The diagnosis is essentially clinical and in most cases is reached through elimination of all other possible kinds of onycholysis: dermatologic diseases (fungal disease, psoriasis, lichen planus, histiocytosis, atopic dermatitis, contact dermatitis, malignant tumor), systemic diseases (collagenosis, dysthyroidism, anemia, myeloma, neoplasia), or local causes (chemical, physical, cosmetic, traumatic). Although photo-onycholysis is mostly tetracycline induced,[7] cases have been reported in association with nonsteroid anti-inflammatory agents, psoralens, fluoroquinolones, anticancer drugs, retinoids, zidovudine, and quinine. Photo-onycholysis may occur at any time during treatment or even after its discontinuation. An accurate clinical history is essential to confirm the diagnosis of drug-related nail changes.

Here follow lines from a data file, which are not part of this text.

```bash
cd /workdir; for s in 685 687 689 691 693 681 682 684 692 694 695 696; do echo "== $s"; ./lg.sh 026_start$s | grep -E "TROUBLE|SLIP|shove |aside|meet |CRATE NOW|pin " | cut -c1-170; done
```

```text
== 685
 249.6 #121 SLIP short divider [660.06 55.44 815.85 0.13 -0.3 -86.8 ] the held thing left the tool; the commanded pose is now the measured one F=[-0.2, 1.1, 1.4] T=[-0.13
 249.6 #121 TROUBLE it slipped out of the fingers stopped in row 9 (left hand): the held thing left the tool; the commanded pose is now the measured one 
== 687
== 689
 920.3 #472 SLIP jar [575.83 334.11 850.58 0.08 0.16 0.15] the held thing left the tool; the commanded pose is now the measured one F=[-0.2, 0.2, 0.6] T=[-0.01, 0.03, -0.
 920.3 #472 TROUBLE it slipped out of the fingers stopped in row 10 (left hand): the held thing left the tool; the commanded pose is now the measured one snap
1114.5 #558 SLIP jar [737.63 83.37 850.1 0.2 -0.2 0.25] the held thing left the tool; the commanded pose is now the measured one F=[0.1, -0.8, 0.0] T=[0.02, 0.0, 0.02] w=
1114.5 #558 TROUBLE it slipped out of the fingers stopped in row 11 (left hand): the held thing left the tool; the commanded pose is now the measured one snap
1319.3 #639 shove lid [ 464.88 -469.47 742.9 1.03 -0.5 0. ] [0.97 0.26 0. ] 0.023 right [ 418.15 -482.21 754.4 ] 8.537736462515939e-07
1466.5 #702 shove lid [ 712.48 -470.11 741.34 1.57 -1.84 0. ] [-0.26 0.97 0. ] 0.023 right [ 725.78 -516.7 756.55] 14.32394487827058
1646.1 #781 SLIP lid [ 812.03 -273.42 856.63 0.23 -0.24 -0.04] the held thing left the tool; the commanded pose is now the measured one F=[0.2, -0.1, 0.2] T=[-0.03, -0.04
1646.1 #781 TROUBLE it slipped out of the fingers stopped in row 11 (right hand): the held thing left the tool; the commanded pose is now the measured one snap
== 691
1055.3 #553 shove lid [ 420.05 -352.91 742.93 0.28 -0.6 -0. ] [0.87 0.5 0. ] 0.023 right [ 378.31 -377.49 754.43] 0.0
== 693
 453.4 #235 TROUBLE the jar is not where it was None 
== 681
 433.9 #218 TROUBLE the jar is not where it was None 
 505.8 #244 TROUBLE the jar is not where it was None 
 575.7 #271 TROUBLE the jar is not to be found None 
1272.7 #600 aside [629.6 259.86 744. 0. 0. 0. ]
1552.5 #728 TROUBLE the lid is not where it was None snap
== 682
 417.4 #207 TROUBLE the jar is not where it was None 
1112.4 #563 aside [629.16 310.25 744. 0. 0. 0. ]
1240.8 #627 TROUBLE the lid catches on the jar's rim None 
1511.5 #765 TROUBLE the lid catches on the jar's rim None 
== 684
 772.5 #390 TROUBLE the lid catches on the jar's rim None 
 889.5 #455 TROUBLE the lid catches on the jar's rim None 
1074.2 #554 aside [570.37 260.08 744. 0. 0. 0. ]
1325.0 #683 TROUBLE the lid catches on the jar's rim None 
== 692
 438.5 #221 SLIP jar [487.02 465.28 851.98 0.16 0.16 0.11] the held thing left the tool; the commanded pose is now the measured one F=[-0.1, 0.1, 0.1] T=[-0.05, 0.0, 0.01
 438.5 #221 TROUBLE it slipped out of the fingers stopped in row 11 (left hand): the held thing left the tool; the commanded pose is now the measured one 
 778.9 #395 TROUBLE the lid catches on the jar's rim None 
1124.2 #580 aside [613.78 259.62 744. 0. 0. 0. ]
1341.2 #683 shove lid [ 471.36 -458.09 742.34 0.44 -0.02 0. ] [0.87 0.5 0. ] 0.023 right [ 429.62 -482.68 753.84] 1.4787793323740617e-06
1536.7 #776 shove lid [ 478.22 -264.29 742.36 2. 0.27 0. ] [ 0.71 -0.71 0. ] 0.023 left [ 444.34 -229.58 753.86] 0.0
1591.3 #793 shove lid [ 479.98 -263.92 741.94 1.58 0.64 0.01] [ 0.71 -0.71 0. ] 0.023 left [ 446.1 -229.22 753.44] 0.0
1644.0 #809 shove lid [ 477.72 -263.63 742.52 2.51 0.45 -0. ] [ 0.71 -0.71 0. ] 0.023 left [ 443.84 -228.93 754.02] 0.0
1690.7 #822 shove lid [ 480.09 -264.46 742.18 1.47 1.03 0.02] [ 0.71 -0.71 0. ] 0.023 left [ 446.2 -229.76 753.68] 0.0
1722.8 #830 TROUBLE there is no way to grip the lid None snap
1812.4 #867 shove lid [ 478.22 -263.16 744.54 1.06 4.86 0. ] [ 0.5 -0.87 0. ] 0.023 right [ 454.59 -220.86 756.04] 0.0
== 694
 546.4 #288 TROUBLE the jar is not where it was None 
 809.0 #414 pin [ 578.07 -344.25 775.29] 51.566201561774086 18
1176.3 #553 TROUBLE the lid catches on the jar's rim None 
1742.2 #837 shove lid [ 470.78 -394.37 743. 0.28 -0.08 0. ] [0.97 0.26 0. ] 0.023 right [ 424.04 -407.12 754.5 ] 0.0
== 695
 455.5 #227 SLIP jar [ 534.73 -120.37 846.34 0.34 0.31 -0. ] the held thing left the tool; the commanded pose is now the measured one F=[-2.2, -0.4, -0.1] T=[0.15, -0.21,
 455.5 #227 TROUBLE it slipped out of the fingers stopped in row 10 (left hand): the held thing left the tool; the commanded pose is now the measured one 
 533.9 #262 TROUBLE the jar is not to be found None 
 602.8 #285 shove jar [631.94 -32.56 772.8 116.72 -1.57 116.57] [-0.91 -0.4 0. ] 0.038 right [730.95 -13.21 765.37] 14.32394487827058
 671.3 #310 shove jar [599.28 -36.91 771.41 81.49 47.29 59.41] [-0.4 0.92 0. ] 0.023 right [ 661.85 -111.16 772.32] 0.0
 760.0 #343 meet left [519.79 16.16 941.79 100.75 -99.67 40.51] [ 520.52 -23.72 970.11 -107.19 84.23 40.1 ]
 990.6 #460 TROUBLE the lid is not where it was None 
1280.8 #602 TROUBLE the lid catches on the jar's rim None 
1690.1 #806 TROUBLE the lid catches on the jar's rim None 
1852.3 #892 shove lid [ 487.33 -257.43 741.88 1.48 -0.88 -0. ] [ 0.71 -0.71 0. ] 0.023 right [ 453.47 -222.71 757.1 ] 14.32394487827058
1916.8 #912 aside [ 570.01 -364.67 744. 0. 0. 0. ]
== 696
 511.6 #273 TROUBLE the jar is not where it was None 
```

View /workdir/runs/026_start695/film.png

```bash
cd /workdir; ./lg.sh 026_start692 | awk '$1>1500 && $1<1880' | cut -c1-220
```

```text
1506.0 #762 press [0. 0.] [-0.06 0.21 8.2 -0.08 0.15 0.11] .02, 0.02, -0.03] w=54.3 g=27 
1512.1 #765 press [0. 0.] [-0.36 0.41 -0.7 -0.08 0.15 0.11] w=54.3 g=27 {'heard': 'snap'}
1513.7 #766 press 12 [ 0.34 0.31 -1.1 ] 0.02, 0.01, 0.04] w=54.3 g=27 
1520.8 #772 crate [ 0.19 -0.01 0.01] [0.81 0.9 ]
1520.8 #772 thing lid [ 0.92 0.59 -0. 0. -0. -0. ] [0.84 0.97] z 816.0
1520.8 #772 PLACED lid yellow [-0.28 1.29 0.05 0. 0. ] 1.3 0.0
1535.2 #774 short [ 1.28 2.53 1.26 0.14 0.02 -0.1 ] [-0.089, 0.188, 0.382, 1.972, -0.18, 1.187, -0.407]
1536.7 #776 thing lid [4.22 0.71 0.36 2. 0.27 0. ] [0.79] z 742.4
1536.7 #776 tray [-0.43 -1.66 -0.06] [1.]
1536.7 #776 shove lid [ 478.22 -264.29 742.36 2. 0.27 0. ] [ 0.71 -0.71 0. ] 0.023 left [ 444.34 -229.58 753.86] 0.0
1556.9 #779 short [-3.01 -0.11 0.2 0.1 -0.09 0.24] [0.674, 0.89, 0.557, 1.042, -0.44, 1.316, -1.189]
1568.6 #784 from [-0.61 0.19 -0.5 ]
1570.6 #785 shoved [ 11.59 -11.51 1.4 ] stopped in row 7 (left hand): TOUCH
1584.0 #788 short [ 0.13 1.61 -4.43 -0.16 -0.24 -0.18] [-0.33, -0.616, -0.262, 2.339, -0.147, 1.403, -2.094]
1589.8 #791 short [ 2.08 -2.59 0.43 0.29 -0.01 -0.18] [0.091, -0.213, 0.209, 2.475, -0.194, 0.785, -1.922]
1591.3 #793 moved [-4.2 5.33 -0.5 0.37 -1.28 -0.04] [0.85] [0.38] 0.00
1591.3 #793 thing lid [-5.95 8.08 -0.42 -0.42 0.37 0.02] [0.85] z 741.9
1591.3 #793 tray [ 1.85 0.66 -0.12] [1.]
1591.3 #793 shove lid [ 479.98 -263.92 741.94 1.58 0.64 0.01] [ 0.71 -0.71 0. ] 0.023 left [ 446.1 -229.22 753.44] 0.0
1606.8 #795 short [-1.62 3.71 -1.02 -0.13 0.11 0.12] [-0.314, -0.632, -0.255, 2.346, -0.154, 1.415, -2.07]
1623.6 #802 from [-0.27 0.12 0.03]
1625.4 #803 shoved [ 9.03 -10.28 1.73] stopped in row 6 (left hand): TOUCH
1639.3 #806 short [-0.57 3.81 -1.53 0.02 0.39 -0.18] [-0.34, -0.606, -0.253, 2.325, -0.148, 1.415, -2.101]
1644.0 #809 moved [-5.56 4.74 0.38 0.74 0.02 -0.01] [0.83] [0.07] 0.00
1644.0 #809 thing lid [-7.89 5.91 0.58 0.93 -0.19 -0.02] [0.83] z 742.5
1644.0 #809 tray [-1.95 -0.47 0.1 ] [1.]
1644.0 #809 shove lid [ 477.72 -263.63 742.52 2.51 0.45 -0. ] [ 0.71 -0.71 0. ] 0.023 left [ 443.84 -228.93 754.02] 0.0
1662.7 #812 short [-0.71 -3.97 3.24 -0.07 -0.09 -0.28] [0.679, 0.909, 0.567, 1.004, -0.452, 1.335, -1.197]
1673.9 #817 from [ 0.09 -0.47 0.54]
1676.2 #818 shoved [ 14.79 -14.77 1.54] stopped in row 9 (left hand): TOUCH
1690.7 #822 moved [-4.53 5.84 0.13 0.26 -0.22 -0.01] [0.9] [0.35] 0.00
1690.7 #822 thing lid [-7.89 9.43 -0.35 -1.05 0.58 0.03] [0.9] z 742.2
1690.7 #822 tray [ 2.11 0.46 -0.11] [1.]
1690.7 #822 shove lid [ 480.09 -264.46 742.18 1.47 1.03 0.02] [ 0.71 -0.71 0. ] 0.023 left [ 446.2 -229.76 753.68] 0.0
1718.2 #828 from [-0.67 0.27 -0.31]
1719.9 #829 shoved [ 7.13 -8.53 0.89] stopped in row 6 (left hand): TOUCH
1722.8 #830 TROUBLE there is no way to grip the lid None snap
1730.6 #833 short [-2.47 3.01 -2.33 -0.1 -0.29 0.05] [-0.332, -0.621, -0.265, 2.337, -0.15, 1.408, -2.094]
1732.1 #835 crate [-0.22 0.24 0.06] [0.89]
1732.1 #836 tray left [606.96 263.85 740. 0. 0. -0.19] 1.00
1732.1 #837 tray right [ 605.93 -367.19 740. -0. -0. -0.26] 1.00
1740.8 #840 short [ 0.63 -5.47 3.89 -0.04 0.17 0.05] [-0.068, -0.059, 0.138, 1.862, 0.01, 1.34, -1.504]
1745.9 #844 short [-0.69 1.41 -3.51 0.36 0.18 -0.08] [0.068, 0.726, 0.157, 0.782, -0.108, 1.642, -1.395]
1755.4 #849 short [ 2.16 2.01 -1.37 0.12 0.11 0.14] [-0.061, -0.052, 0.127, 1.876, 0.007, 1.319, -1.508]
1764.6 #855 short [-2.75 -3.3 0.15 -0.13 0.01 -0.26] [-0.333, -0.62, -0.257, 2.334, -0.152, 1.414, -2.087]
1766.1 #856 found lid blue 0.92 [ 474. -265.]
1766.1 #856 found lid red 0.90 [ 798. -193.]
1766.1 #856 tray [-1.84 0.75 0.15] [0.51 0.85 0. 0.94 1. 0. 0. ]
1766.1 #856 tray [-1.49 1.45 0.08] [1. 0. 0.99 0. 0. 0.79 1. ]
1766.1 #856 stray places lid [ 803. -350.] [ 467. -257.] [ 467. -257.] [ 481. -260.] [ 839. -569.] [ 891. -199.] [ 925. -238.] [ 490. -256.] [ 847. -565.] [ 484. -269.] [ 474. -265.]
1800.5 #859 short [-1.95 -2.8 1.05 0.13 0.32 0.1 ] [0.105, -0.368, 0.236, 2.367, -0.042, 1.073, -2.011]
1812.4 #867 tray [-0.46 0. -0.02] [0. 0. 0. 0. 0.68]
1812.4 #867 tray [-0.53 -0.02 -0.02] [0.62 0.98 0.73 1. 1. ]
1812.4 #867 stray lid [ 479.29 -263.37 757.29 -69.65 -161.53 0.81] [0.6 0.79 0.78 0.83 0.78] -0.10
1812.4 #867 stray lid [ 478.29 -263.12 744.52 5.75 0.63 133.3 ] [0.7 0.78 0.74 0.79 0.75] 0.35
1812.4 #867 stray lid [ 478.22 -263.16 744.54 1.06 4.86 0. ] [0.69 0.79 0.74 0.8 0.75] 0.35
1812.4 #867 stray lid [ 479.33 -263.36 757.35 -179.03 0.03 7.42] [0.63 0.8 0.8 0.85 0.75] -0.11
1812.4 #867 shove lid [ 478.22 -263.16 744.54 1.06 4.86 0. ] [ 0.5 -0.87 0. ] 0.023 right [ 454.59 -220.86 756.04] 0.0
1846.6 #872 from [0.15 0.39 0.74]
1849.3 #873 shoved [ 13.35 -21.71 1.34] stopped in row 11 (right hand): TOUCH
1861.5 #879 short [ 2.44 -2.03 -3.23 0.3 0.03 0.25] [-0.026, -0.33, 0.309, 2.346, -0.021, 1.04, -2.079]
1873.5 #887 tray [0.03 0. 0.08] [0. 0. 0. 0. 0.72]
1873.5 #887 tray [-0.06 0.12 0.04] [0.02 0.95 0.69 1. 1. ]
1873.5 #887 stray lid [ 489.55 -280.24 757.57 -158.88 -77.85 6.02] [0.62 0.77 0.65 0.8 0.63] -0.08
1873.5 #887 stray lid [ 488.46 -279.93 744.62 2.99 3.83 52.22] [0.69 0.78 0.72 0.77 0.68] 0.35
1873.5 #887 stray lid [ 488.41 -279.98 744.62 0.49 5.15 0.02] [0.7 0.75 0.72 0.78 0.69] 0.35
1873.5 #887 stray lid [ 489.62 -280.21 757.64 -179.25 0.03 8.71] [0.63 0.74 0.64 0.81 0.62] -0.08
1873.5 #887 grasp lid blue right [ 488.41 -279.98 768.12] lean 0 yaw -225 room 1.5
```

Treatment comprises discontinuation of the drug and local precautions: cutting the nails as short as possible and avoiding trauma, contact with irritating or caustic products, and prolonged contact with water. Although onycholysis may cause the loss of the nail, this condition regresses spontaneously, and total recovery is observed 3 to 6 months after cessation of tetracycline therapy. Some severe cases may evolve toward scaring of the nail bed and consequential dystrophy. As exposure to the sun is a major factor, re-ingestion of the molecule does not necessarily induce a recurrence of the disease.[6] When doxycycline is prescribed for malaria chemoprophylaxis, travelers should be informed of the possible side effects of this type of molecule and must be made aware of the necessity of protective measures against sun exposure, such as the use of a sun block on the skin and, for women, colored varnish on the nails.